Greece, troika agree to public sector worker dismissal reserve

Greece, troika agree to public sector worker dismissal reserve

Municipal policemen during a rally by local government workers, against the public sector reforms and layoffs Greece has promised its international lenders, in Athens on Monday.

Greece will initially put 4,200 teachers, school janitors and ministry employees on line for possible dismissal by the end of this month, the first step in a plan agreed with creditors to shrink the public sector and keep international aid payments flowing.

Public-sector employees will remain on the “mobility and reallocation scheme” for eight months and must accept any other job offered to them or be dismissed, Administration Minister Kyriakos Mitsotakis said Tuesday in comments broadcast on private Mega TV from Athens. He said priority will be given to people who joined the civil service after taking entrance exams (ASEP) rather than those who entered via “the back door.”

Euro area governments on Monday agreed to release 3 billion euros ($3.86 billion) of aid for Greece, seeking to buy enough financial calm to prevent another debt-crisis showdown until after Germany’s elections in September. They told Prime Minister Antonis Samaras’s government it must step up the reform of tax administration and modernize the public sector.

“Without agreement with the troika on the mobility scheme, euro area finance ministers would not have approved yesterday [Monday] the latest release of aid for Greece,” Mitsotakis said. “The issue was very high on the agenda for the troika,” he said.

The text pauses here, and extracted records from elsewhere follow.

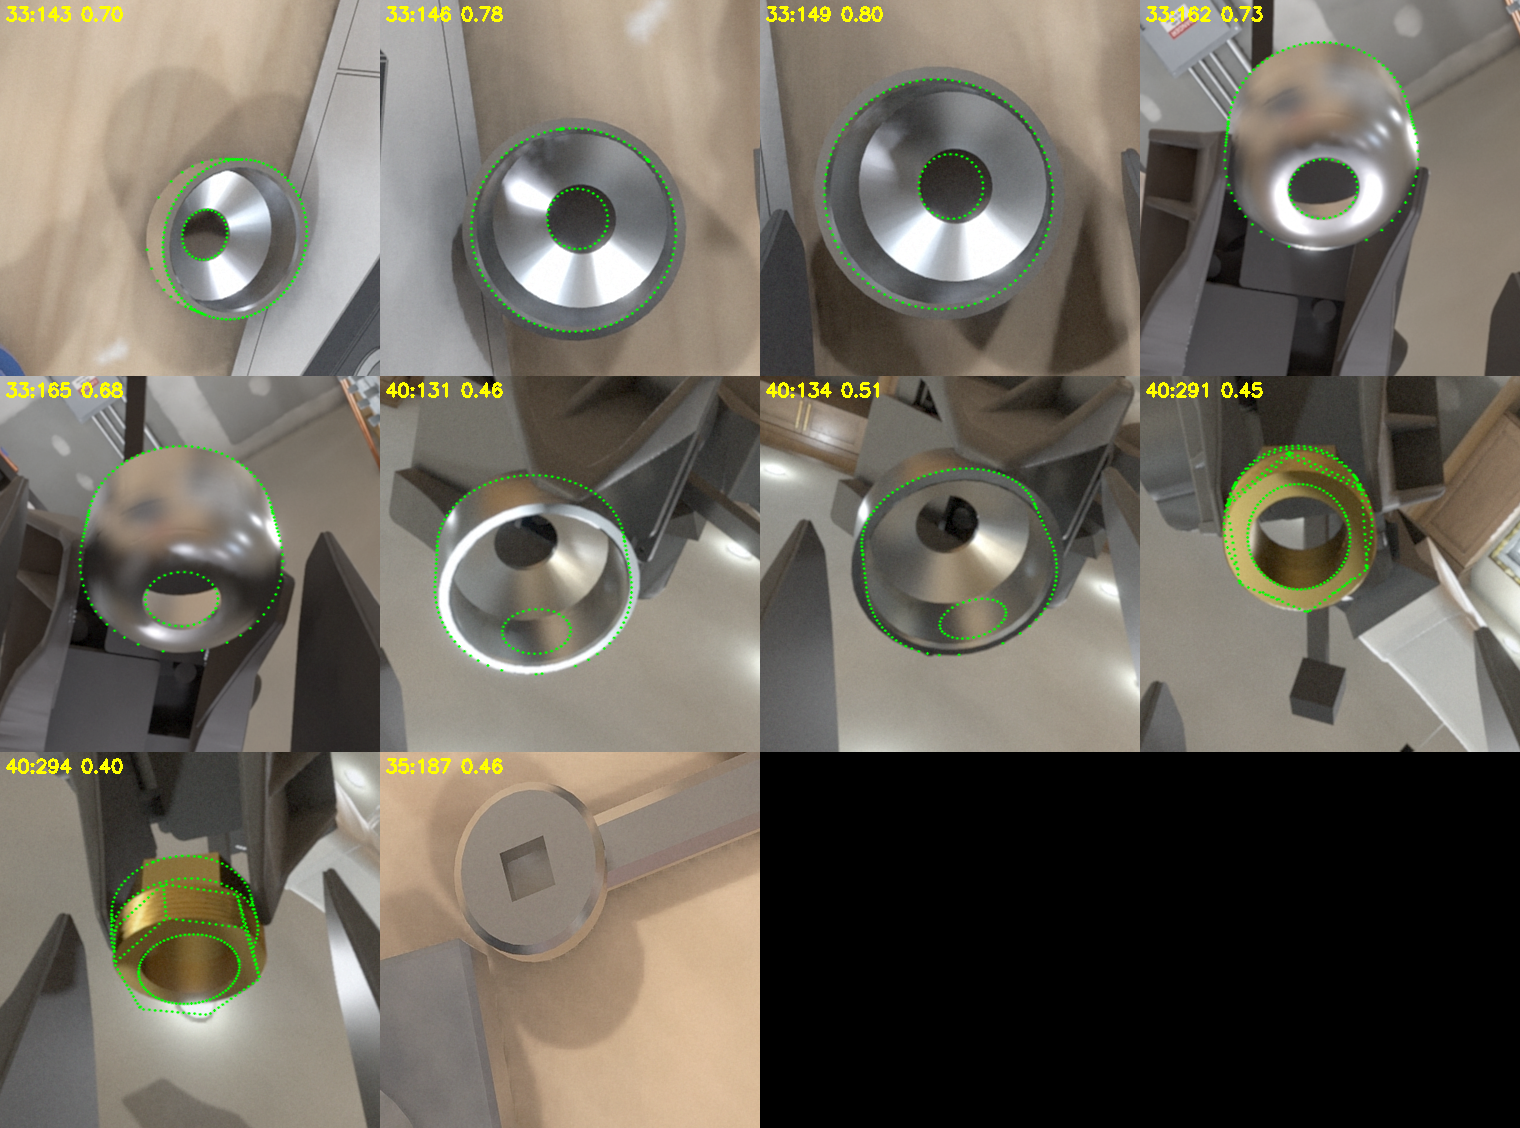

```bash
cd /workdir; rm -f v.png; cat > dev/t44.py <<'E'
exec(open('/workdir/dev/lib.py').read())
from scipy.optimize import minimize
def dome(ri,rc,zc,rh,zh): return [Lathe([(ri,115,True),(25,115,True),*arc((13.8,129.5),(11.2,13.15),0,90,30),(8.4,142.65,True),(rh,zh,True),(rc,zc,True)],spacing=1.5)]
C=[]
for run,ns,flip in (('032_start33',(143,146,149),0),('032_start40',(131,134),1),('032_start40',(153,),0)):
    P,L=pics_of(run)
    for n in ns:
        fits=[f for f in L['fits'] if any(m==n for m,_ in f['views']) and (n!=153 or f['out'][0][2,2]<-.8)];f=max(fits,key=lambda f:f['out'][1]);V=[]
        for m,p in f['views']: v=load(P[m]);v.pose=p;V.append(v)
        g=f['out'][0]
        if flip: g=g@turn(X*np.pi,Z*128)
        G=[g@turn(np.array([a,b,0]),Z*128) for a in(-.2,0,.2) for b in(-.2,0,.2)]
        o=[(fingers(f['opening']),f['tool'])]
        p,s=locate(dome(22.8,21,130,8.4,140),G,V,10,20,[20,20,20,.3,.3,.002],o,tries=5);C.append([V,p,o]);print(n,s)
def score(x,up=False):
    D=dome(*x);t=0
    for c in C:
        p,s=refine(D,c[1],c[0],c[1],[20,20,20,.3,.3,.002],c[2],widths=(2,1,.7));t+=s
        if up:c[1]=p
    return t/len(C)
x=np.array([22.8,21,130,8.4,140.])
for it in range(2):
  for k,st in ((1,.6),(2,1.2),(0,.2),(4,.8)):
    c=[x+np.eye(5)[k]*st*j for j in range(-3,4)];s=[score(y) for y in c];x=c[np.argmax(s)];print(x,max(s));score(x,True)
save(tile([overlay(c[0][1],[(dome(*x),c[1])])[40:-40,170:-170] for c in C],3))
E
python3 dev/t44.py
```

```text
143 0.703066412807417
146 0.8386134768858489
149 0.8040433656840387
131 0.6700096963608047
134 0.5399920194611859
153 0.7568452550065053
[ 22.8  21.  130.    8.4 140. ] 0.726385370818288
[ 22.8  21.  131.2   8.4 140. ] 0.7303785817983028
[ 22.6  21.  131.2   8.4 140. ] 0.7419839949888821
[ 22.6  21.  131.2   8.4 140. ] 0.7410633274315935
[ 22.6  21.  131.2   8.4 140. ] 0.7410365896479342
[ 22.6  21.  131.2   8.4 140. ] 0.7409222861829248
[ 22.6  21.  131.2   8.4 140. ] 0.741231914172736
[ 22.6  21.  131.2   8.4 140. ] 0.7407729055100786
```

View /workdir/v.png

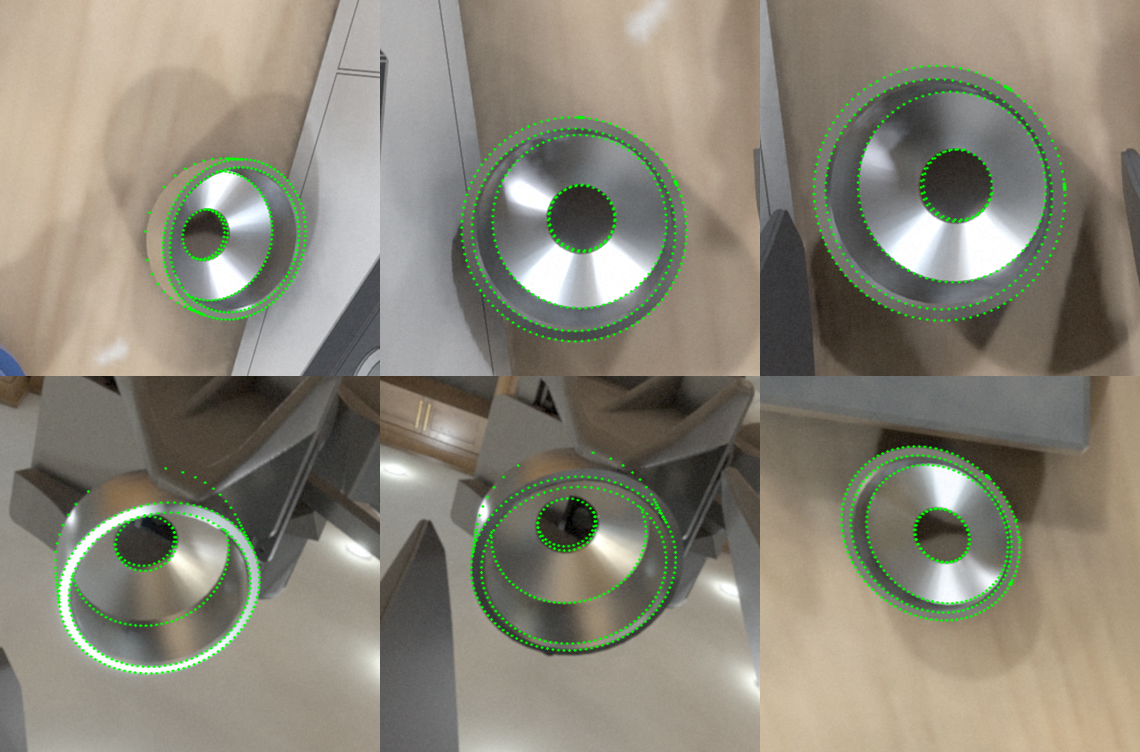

A total of 12,500 civil servants, which includes the first 4,200 lined up for this month, must be placed in the program by the end of September, according to an e-mailed statement today from Mitsotakis’s Administration and E-Governance Ministry. The remaining 8,300 will come from Greece’s municipal police forces. Another 12,500 public-sector workers, coming from all ministries, must be included by the end of the year, Mitsotakis said.

Mandatory exits

The mobility plan is separate from another commitment agreed to with the troika of the International Monetary Fund, European Central Bank and European Commission in February 2012 to proceed with 15,000 “mandatory exits” from the public sector, the ministry said Tuesday.

That will entail dismissing 4,000 people outright this year and 11,000 in 2014. Mitsotakis said the closing of state broadcaster ERT in June made up 2,000 of the 2013 dismissals and another 2,000 redundancies will be identified by the end of the year.

For every five civil servants who retire, a new one will be hired and for every dismissal, one person will be recruited for employment in departments that need boosting such as the Greek Coast Guard, which is under pressure given Greece’s large illegal immigration problem, he said.